E chegamos até aqui por aprender, a duras penas, é verdade, que aprender história é um pouco viver no plano de uma poética e de uma paixão que nos dispõe a, de uma só vez, silenciar o caráter universal de nossas crenças e fazer cessar, por alguns momentos, o rugido da prisão do presente.
Depois de muito tempo, me dei conta de que cheguei até aqui por um movimento de encontros, parcerias, compartilhamentos, misturas de vida, de trabalho, de criação, de problematizações, de perdas, de sofrimentos, de erros, de equívocos, de imensas dificuldades, de tristezas, mas também de alegrias.
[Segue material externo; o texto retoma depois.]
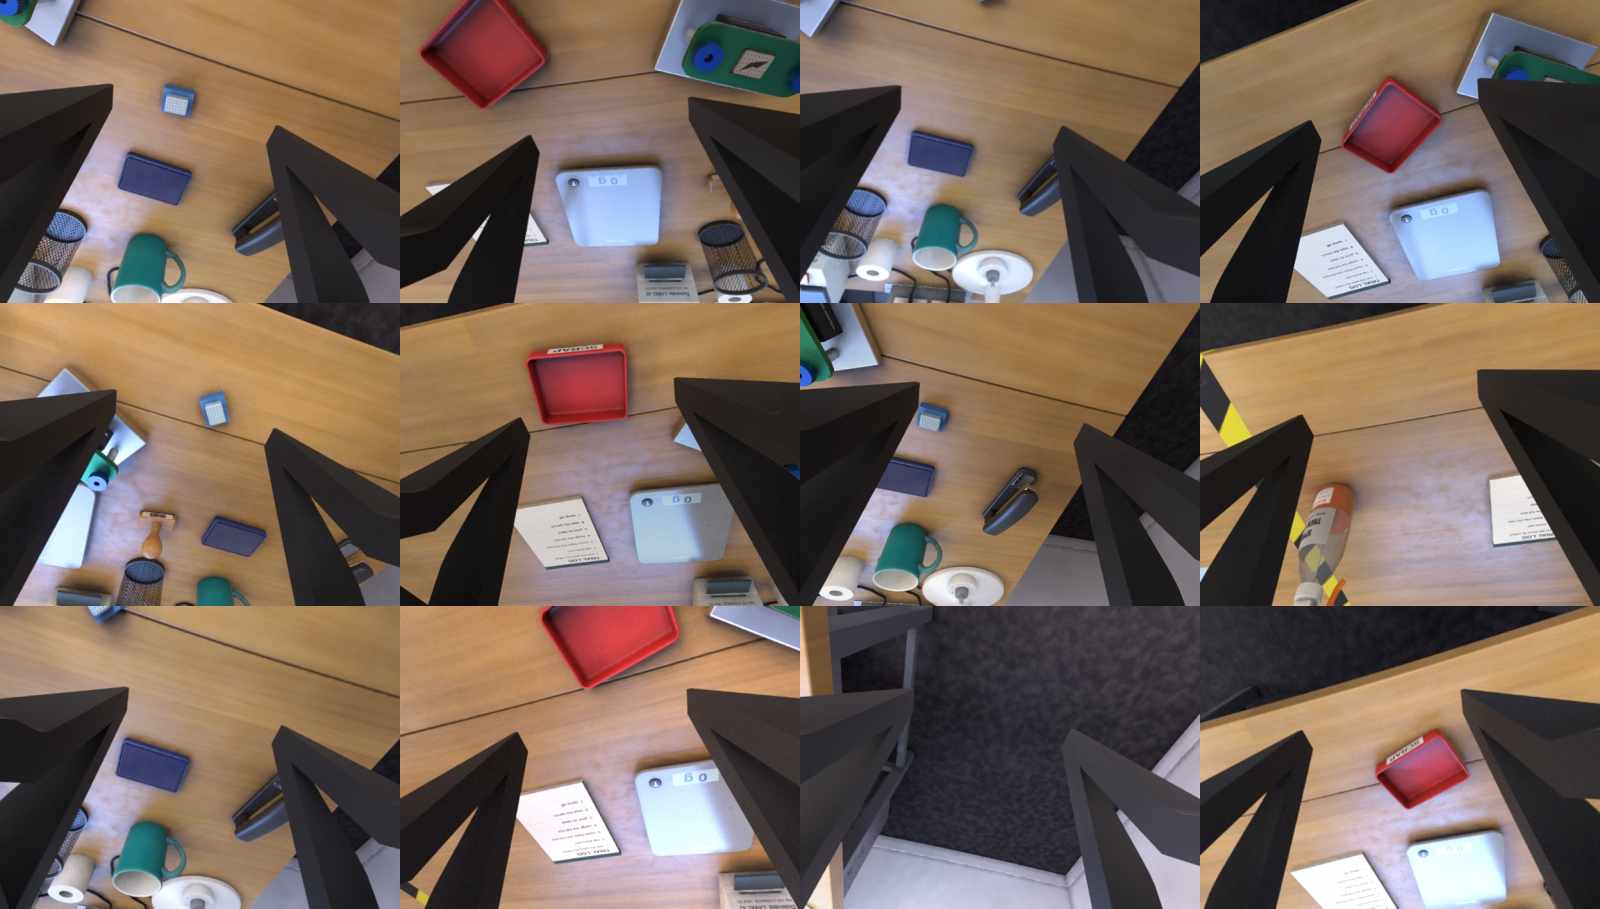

Com este texto, homenageio as incríveis parcerias que me fizeram acreditar que aprender, conhecer, criar, escrever, ensinar, orientar não são práticas solitárias nem produtos de uma arrogância e de uma prepotência acadêmicas, mas são formas de vida, modos de vida que fazem aparecer ideias, conceitos, aulas de História, no mundo.
Pude, depois de me tornar capaz de escutar, talvez nem tanto quanto deveria, derrubar as pesadas estruturas da solidão (acadêmica, neste caso, mas de outras também) e saborear a leveza da criação “com”, “junto”, “amigavelmente”, “alegremente”.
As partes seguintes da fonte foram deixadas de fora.